Both deposits and lending grew

Banking Sector Developments
August 2018

  Aug 18
Jul 18
Jun 18
May 18

Deposit rate (%) *
1.992 2.019 2.026 2.026
Lending rate (%) *
8.076 8.062 7.944 7.904

Total Deposits (T$m)
626.2 624.7 596.2 581.9
Total Lending (T$m)
457.5 452.9 447.3 448.2
New Commitments (T$m) 12.5 14.7 19.8 10.7
Broad Money (T$m) 606.0 606.1 575.5 561.5

* Weighted Average calculated as a function of interest rate and volume of deposits and loans.

Over August 2018 credit growth grew as a result of higher loans extended to businesses and households whereas deposits picked up further boosting liquidity in the banking system.


The total banks’ lending grew over the month and year to August 2018 by $4.6 million (1.0%) and $41.9 million (10.1%) respectively to $457.5 million. Both monthly and annual movements were attributed mainly to increase in business and household lending which partly outweighed a slight decline in other lending. New loan commitments however declined over the month by 17.2% for wholesale & retail, professional & other services sectors and also the individual housing loans.

Lending extended by non-bank financial institutions rose over August by $1.4 million (0.9%) and over the year by $19.9 million (13.8%) to $163.8 million. This rise was driven by an increase in small personal loans and home improvement loans. The yearly increase again reflected higher home improvement loans, small personal loans, and household loans. This had also offset a decline in Government on-lent loans.

Business Lending

Over the month and year to August 2018, the total banks’ lending to businesses rose to a new high level of $205.7 million. The monthly movement was mainly lending to public enterprises, wholesale & retail, agriculture and construction sectors. The increase in loans to the distribution sector coincided with the 5.5% rise in container registrations. Exports of agricultural products also increased by 84.1% given the increase in loans to the agricultural sector over the month.

In year ended terms, business lending rose due mainly to growth in loans extended to public enterprises and all sectors except for manufacturing and agriculture sectors. This indicates the private sector’s high demand for loans supporting various economic activities occurring throughout the year. The increase in lending were for wholesale & retail, tourism, construction and fisheries sectors. Import payments for wholesale and retail goods coincided with the 15.7% increase over the year. With the inclusion of government on-lent loans, business lending rose by $22.1 million (9.5%) reflecting more business loans offsetting repayments of government on-lent loans.

Household Lending

Bank’s lending to households increased in August and over the year to a new high record of $251.1 million. The consistent rise in household loans continued to reflect the persistent increase in demand by households and their capacity to access loans. Other personal loans supported the monthly trend while vehicle loans contributed to the annual upward trend.

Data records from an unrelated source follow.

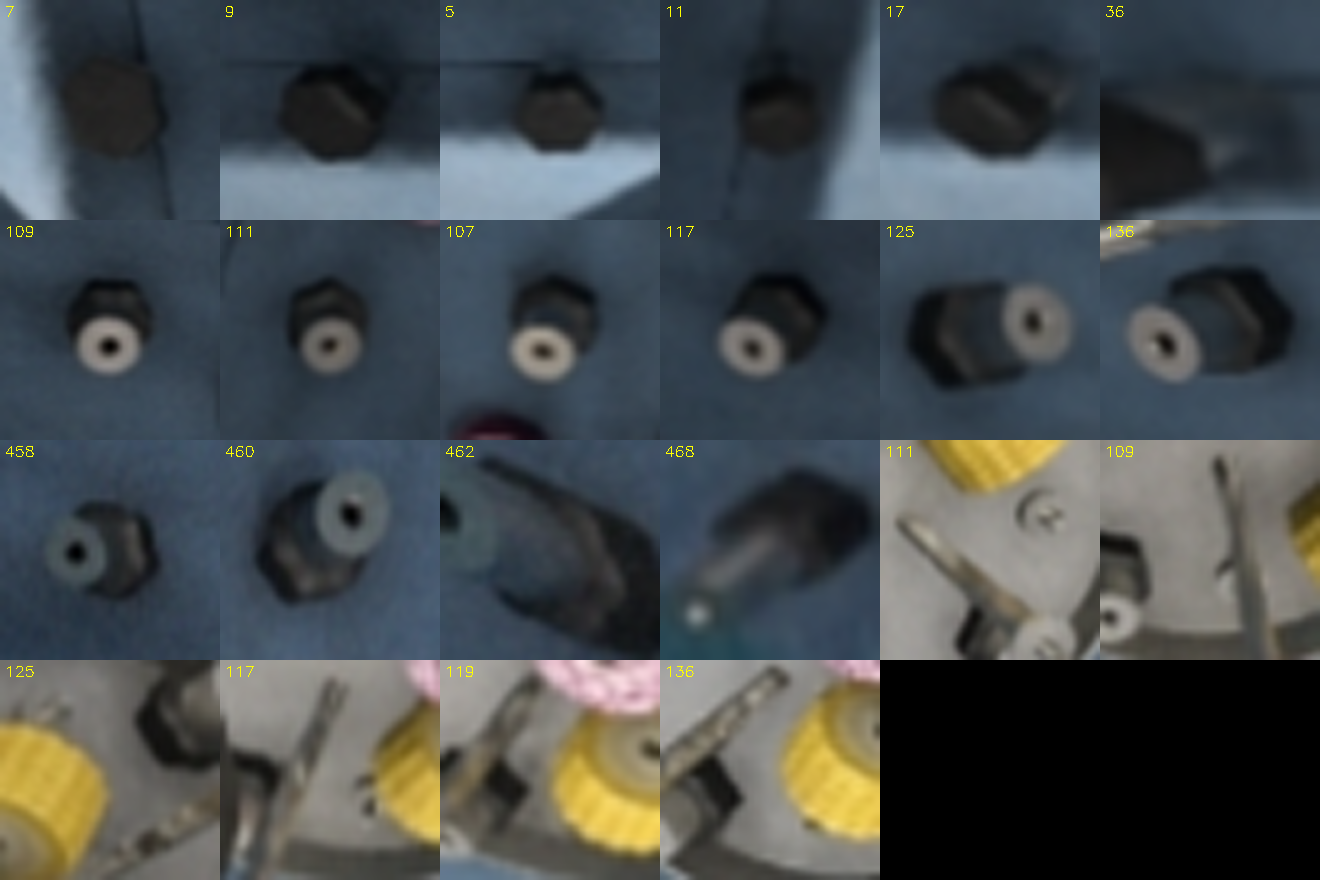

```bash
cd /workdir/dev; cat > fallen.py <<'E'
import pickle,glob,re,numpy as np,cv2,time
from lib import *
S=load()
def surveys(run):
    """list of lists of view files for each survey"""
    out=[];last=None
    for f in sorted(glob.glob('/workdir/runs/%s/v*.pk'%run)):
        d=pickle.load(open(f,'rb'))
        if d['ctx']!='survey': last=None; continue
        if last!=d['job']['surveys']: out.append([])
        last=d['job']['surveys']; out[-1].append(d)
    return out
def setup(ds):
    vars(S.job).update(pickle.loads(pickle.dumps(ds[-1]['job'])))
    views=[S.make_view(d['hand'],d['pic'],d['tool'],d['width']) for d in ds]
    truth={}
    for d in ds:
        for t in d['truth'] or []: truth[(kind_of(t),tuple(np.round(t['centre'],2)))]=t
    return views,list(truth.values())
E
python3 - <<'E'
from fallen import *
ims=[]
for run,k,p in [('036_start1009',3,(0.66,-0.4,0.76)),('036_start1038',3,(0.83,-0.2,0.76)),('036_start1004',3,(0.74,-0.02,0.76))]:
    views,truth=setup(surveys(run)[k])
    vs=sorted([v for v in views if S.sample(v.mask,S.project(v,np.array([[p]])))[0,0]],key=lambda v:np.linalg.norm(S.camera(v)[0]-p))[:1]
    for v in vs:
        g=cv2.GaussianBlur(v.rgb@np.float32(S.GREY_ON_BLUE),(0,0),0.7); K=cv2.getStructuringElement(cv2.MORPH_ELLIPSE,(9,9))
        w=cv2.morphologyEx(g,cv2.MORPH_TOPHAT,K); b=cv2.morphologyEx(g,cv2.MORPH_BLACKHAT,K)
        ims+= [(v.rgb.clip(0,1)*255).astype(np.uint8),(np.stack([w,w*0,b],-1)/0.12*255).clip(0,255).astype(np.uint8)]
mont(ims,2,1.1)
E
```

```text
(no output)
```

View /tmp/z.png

Lending from non-bank financial institutions to households rose over the year by $21.6 million (23.5%) reflecting higher personal loans disbursed throughout the year.

Other Lending

Other loans by banks continued to decline over the month and year due to a decline in lending to the non-profit institutions sector.

Non-performing loans

The bank’s total non-performing loans improved over the month of August 2018 to $18.0 million. Both business and private enterprises’ non-performing loans decreased over the month due to improvements in non-performing loans in the agriculture, tourism and fisheries sectors. The share of non-performing loans in total loans declined from 4.2% in July 2018 and August 2017 to 3.9% this month.


The total deposits continued to grow over the month and year to a new high level of $626.2 million. Both demand and saving deposits rose over the month mainly on the continuous increase in demand and saving deposits of the private sectors. Time deposit on the other hand declined due to a decrease in individual deposits.

The annual movements resulted from an increase in all deposit categories. Higher demand deposits were mainly deposits by the government and public enterprises. Time and saving deposits by individuals and churches also increased over the year. Receipts of Government budget support funds and improved government revenue collection throughout the year supported the overall rise in deposits.

Interest Rate Spread

The widening of the weighted average interest rate spread over the month and year reflected the rise in the weighted average lending rate and the decline in the weighted average deposit rate. Lending rates for business loans rose for the construction and tourism sectors and also housing loans. The weighted average deposit rate however declined due to a slight fall in all deposit categories.

Higher weighted average lending rates over the year was mainly to businesses such as mining/quarrying, agriculture and construction sectors. On the other hand, lower deposit rates mainly for time deposits reduced the weighted average deposit rate. Decreased demand and savings deposit rates also supported the trend. Despite the decline in deposit rates, both deposits and loans continued to grow. Lending rates slightly increased as well reflecting the public’s high demand for access to loans regardless of the cost of borrowing and also the excess liquidity in the banking system.

Broad money

The net foreign assets declined which more than offset an increase in net domestic assets. Net credit to Government rose over the month due to a fall in government deposits. Over the year, broad money rose due to the significant growth in foreign reserves and corresponded to the increase in net foreign assets. The receipts of budgetary support, grants and cyclone relief funds from development partners and higher remittances during the year contributed to this annual growth.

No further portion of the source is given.